More than a few billionaires have sought the key to longer human life. Larry Ellison, for example, spent $335 million of his foundation’s money on anti-aging research, and investor Peter Thiel has also doled out some cash to find ways to help humans live longer.

Now, it appears that Google’s co-founders are interested in pursuing the dream of immortality. The California Life Company, or Calico, was formed in 2013 to study longevity as a long-term research project. And the firm, funded by Google and pharmaceutical company Abbvie, is using the long-lived naked mole rat to uncover the secrets of how some animals live longer than others, as MIT Technology Review reports.

The ultra-secretive Calico serves as an amalgam of biotechnology, technology, and academics who are looking to merge diverse fields such as artificial intelligence, genetics, and basic biological research in the search for longevity. One of the company’s first employees, Cynthia Kenyon, was instrumental in flipping a single DNA letter and causing roundworms to live six weeks instead of three — at least in the lab.

Daphne Koller, on the other hand, is an artificial intelligence expert, and Google’s parent company Alphabet is providing both financial support and, presumably, technological expertise to the project. The result is a sort of skunkworks aimed at extending the human lifespan in much the same way as disparate fields came together to create the transistor.

MIT Technology Review characterizes the company as “elite university research housed within a corporate bunker.” The firm enjoys the luxury of engaging in the basic research without the need to provide returns on investment. its research into determining why naked mole rats live 30 years while other similar rodents live 10 is a prime example. Another involves following 1,000 mice from birth to death to uncover the biomarkers of aging.
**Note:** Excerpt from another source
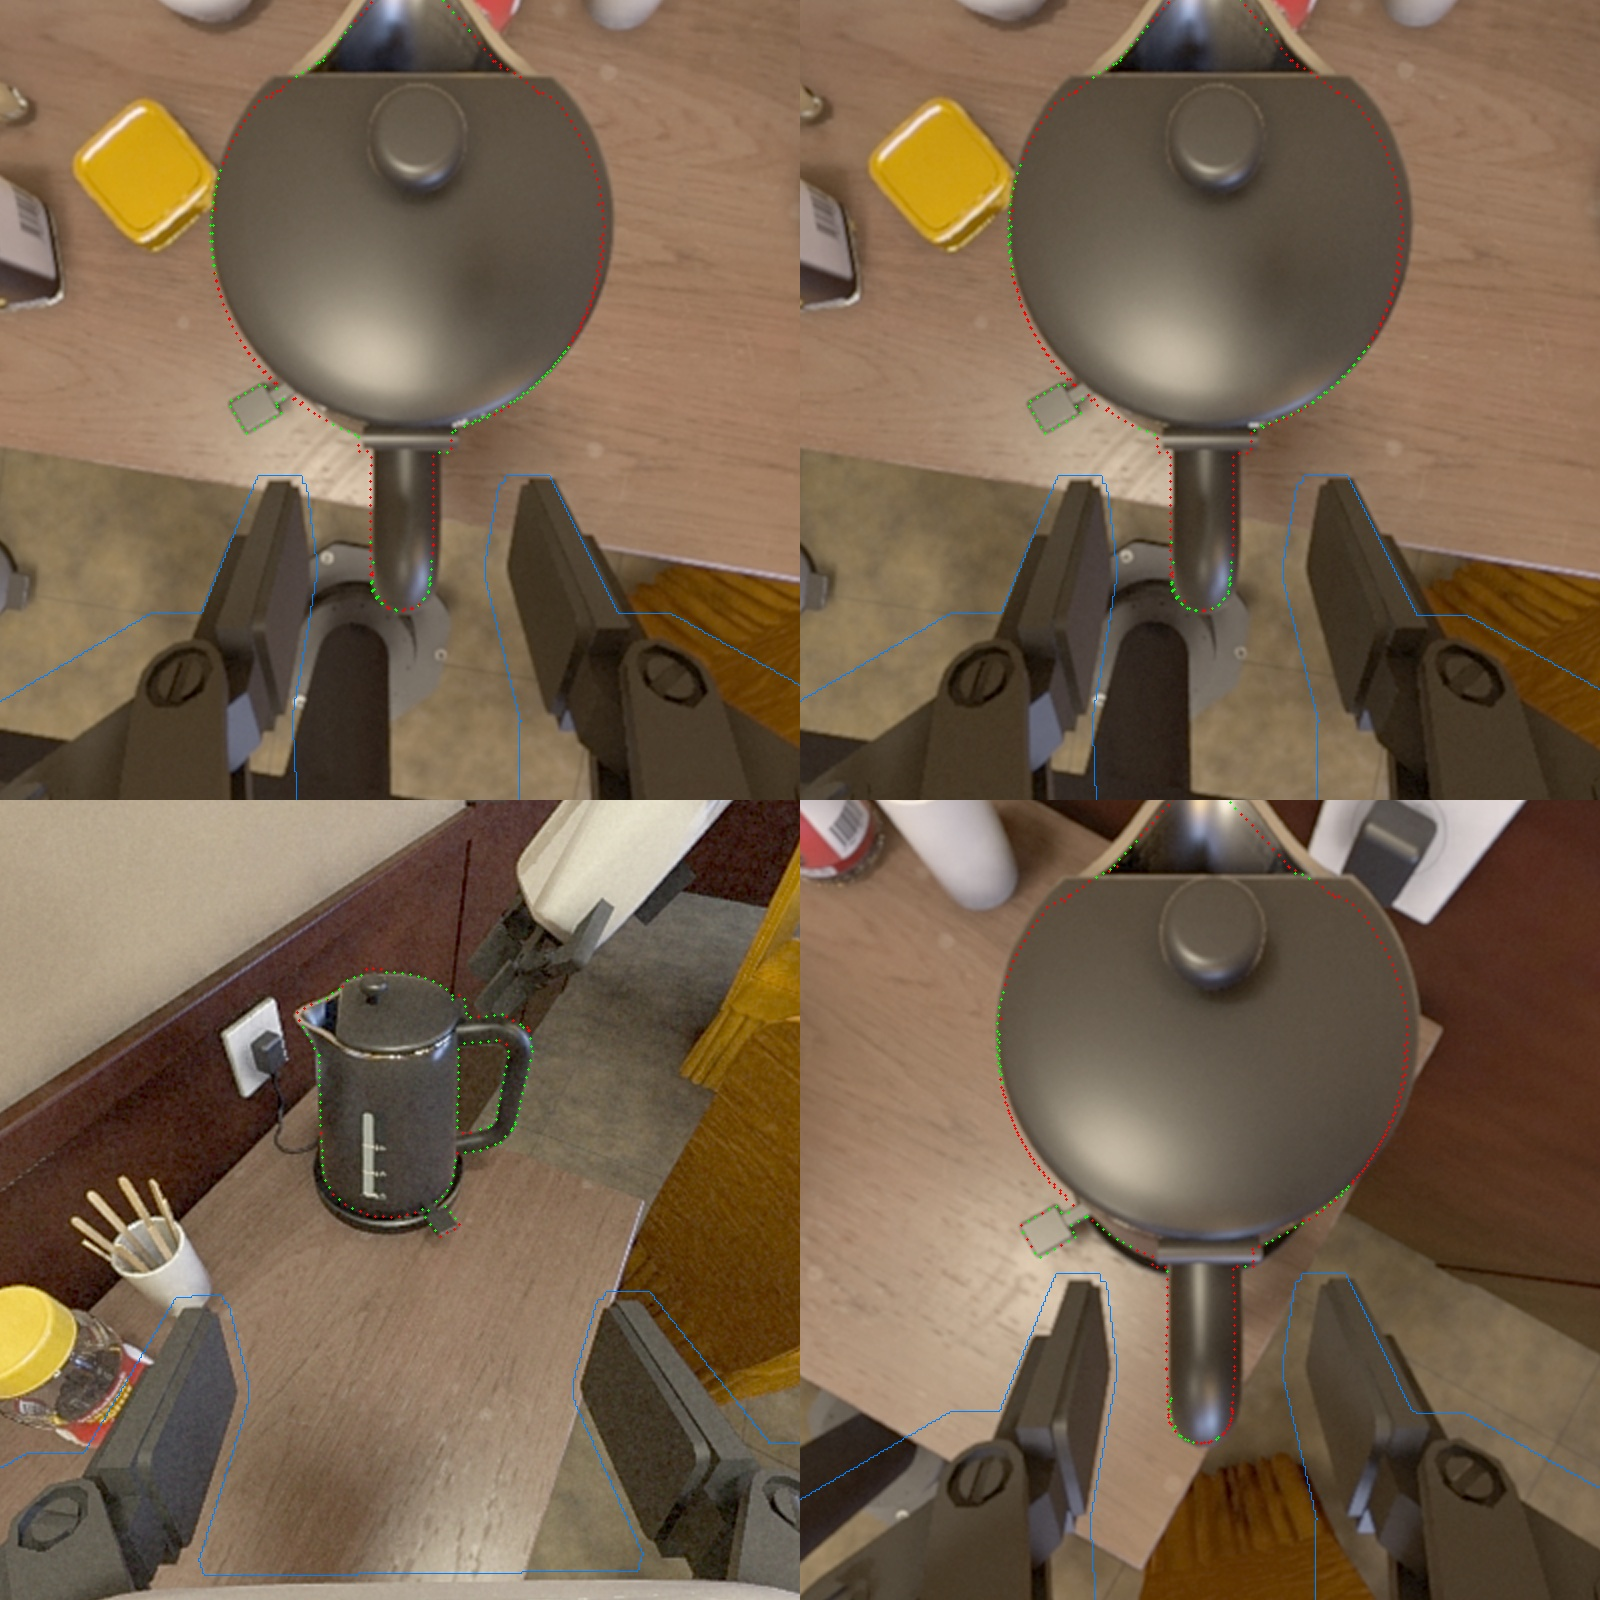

Ultimately, Calico’s first objective isn’t so much to identify ways to make humans live longer as it is to discover why we only live as long as we do. Because the company receives such significant funding for this kind of basic research, its scientists and technology experts can delve into the most basic biological questions. Not everyone in the field of human aging agrees with Calico’s approach, but then again that’s the benefit of enjoying the largesse of such deep pockets.